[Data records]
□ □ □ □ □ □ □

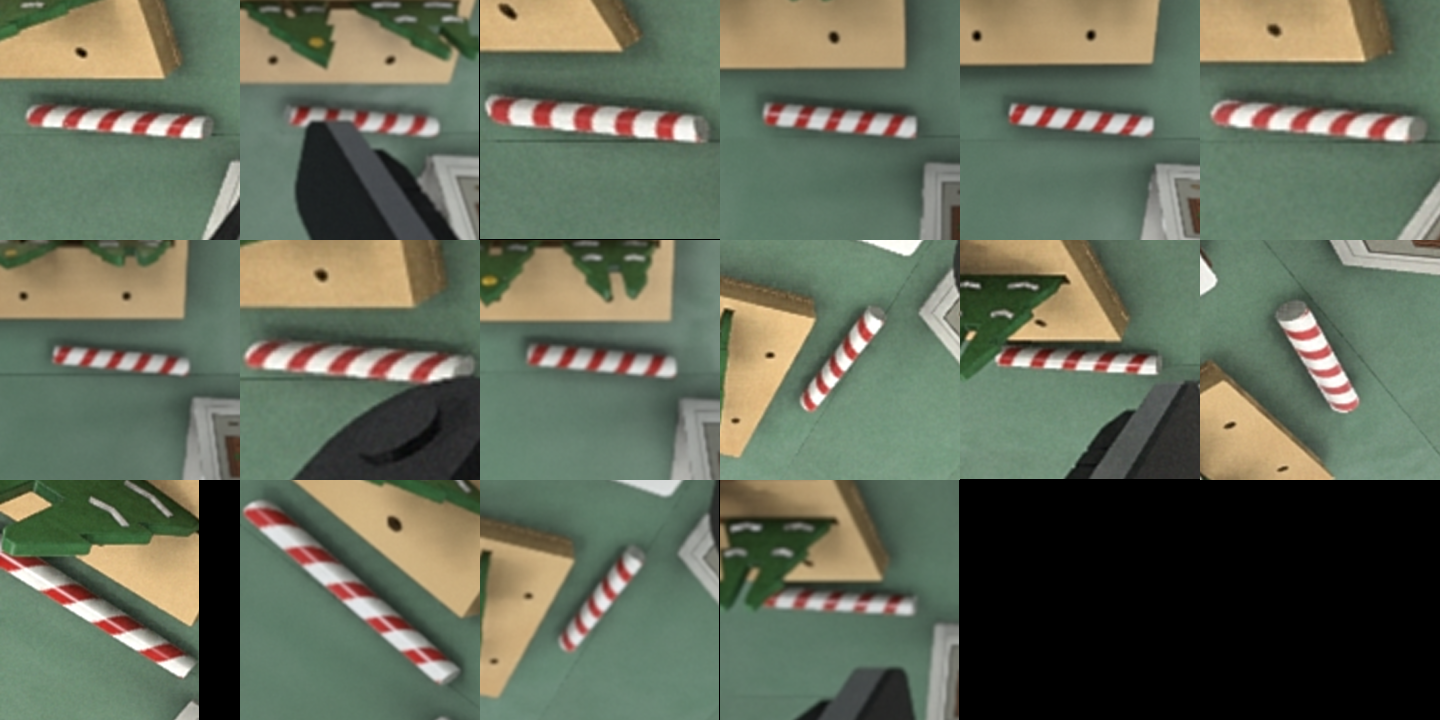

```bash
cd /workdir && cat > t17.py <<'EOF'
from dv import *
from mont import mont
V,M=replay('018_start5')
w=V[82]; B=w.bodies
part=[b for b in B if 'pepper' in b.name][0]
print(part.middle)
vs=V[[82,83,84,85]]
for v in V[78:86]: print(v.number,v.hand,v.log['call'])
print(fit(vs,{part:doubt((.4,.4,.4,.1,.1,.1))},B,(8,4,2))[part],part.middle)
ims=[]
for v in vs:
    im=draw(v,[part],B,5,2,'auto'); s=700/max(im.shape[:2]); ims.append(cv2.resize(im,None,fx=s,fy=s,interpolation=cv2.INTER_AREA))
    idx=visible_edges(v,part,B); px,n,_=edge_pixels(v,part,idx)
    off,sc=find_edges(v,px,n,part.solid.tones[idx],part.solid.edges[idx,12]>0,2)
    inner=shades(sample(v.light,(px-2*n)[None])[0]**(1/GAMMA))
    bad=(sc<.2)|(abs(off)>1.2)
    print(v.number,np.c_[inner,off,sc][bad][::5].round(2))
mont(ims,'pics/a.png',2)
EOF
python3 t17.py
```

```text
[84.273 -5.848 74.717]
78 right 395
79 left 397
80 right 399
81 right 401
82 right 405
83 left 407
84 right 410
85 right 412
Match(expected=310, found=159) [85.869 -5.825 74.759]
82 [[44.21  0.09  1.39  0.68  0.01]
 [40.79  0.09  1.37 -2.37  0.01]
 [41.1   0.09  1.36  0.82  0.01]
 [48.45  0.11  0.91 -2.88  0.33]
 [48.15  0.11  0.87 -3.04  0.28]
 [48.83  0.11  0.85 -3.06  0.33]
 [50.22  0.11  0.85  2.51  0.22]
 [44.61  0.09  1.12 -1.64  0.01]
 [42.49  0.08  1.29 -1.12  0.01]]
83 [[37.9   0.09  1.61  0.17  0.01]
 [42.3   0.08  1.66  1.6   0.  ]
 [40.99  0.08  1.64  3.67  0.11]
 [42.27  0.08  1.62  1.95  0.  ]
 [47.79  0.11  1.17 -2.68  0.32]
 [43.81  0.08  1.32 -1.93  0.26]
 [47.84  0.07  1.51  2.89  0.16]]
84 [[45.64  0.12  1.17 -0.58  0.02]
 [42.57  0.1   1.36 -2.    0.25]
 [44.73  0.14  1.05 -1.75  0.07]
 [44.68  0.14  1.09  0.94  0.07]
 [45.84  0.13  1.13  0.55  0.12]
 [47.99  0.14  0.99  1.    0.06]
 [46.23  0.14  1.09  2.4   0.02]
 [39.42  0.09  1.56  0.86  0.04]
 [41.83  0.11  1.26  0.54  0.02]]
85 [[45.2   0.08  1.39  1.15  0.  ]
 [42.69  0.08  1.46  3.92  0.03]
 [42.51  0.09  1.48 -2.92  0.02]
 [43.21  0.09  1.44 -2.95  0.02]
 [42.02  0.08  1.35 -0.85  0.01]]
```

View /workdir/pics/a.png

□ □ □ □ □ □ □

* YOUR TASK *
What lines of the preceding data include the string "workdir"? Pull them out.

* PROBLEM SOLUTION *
cd /workdir && cat > t17.py <<'EOF'
View /workdir/pics/a.png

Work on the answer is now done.